Nació un día como éste; murió… murió… no, no murió nunca: los restos corruptos de lo que fue su ser material quedan sepultos en el cementerio de Colliure (Francia); ÉL sigue vivo entre las líneas de sus versos, en los trazos de las letras que conforman su poesía.

No caben en este espacio las notas de la sinfonía de sensaciones que su poesía provoca.

 

“Creo más útil la verdad que condena el presente, que la prudencia que salva lo actual a costa siempre de lo venidero”

“La poesía es el diálogo del hombre, de un hombre con su tiempo. Eso es lo que el poeta pretende eternizar, sacándolo fuera del tiempo, labor difícil y que requiere mucho tiempo, casi todo el tiempo de que el poeta dispone. El poeta es un pescador, no de peces, sino de pescados vivos; entendámonos: de peces que puedan vivir después de pescados”

“Poeta ayer, hoy triste y pobre
filósofo trasnochado
tengo en monedas de cobre
el oro de ayer cambiado”

“Dicen que el hombre no es hombre mientras no oye su nombre de labios de una mujer.”
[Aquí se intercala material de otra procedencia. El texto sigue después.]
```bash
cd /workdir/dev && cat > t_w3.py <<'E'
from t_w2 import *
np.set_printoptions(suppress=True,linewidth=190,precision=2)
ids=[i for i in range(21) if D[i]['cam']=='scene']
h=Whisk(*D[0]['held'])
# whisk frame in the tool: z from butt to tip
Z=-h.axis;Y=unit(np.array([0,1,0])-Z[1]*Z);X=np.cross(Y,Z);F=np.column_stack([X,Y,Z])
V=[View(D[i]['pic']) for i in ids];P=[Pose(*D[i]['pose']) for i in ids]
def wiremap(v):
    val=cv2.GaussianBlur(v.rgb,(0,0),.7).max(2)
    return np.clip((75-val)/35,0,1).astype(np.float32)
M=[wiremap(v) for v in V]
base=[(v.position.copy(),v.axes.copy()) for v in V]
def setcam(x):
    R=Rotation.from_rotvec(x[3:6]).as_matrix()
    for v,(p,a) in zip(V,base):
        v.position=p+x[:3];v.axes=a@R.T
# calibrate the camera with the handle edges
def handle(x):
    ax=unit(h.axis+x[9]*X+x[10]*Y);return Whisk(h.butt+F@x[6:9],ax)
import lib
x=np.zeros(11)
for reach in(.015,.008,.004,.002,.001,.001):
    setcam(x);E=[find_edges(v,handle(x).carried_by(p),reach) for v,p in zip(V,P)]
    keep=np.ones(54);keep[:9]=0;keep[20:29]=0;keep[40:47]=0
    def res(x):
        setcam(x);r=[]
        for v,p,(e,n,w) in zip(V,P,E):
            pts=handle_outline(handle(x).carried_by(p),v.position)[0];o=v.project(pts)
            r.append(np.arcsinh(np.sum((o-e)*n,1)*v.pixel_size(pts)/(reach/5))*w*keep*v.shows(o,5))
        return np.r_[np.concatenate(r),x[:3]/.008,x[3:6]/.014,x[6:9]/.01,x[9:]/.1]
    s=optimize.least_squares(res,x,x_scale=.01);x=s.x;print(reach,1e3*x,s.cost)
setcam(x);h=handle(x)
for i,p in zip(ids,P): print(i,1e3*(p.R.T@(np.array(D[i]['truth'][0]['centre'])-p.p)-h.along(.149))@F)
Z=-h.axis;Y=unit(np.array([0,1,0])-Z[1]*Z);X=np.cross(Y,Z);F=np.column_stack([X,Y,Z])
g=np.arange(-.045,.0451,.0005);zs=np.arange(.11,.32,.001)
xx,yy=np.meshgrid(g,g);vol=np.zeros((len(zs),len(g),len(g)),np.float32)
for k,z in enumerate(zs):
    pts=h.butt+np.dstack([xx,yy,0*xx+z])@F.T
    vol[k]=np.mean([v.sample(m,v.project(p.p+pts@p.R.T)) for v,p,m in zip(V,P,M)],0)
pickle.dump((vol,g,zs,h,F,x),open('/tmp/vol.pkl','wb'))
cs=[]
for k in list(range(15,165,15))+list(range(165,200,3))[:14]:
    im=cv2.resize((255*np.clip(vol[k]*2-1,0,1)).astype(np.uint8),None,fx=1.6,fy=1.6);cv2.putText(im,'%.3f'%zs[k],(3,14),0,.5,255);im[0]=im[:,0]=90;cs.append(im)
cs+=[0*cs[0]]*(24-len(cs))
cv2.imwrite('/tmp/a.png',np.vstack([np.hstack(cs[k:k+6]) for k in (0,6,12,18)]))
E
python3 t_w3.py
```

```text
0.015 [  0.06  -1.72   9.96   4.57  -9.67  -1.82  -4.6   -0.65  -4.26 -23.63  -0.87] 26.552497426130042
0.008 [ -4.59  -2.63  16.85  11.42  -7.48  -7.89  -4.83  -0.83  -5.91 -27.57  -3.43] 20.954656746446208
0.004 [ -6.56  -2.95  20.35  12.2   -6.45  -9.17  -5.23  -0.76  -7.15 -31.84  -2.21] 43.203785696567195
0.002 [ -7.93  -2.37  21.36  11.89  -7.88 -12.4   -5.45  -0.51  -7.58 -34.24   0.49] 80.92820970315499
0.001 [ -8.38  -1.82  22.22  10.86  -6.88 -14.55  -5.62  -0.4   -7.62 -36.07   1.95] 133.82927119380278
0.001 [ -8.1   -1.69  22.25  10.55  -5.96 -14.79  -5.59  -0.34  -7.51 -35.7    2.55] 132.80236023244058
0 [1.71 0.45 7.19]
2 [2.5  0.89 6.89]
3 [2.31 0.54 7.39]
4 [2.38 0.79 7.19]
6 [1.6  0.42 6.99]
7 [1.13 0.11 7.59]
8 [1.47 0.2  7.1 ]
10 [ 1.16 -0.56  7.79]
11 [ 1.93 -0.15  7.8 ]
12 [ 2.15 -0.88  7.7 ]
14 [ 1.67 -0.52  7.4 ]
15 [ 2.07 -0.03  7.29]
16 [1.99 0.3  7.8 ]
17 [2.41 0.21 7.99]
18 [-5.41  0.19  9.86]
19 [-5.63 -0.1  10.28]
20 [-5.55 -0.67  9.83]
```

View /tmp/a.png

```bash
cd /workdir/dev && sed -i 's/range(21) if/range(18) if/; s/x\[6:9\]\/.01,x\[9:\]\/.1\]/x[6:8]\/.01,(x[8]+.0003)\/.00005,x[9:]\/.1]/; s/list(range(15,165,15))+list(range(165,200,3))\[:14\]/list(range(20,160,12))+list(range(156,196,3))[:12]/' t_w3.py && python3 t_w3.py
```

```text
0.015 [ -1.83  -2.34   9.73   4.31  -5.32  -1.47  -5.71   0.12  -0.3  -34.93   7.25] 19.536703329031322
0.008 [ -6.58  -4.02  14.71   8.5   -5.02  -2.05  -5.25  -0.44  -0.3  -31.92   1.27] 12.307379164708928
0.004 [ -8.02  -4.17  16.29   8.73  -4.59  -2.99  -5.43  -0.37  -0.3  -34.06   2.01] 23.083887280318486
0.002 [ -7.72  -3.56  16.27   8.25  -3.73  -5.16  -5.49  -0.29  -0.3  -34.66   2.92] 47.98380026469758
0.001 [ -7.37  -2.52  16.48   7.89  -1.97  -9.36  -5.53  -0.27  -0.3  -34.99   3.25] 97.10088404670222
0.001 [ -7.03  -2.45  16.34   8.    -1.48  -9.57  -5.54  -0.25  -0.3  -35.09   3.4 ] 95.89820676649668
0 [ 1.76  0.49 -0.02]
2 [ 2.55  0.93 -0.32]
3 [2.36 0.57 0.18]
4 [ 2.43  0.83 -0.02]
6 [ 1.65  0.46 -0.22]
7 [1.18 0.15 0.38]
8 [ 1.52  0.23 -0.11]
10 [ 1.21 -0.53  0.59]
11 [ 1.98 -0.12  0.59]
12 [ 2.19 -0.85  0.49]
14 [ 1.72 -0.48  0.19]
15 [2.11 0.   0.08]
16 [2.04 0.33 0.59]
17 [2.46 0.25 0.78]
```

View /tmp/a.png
“Por mucho que un hombre valga, nunca tendrá valor más alto que el de ser hombre.”

“Hoy es siempre todavía.”

Antonio Machado

 

Mi infancia son recuerdos de un patio de Sevilla,
y un huerto claro donde madura el limonero;
mi juventud, veinte años en tierras de Castilla;
mi historia, algunos casos que recordar no quiero.

Ni un seductor Mañara, ni un Bradomín he sido
?ya conocéis mi torpe aliño indumentario?,
más recibí la flecha que me asignó Cupido,
y amé cuanto ellas puedan tener de hospitalario.

Hay en mis venas gotas de sangre jacobina,
pero mi verso brota de manantial sereno;
y, más que un hombre al uso que sabe su doctrina,
soy, en el buen sentido de la palabra, bueno.

Adoro la hermosura, y en la moderna estética
corté las viejas rosas del huerto de Ronsard;
mas no amo los afeites de la actual cosmética,
ni soy un ave de esas del nuevo gay-trinar.

Desdeño las romanzas de los tenores huecos
y el coro de los grillos que cantan a la luna.
A distinguir me paro las voces de los ecos,
y escucho solamente, entre las voces, una.

¿Soy clásico o romántico? No sé. Dejar quisiera
mi verso, como deja el capitán su espada:
famosa por la mano viril que la blandiera,
no por el docto oficio del forjador preciada.

Converso con el hombre que siempre va conmigo
?quien habla solo espera hablar a Dios un día?;
mi soliloquio es plática con ese buen amigo
que me enseñó el secreto de la filantropía.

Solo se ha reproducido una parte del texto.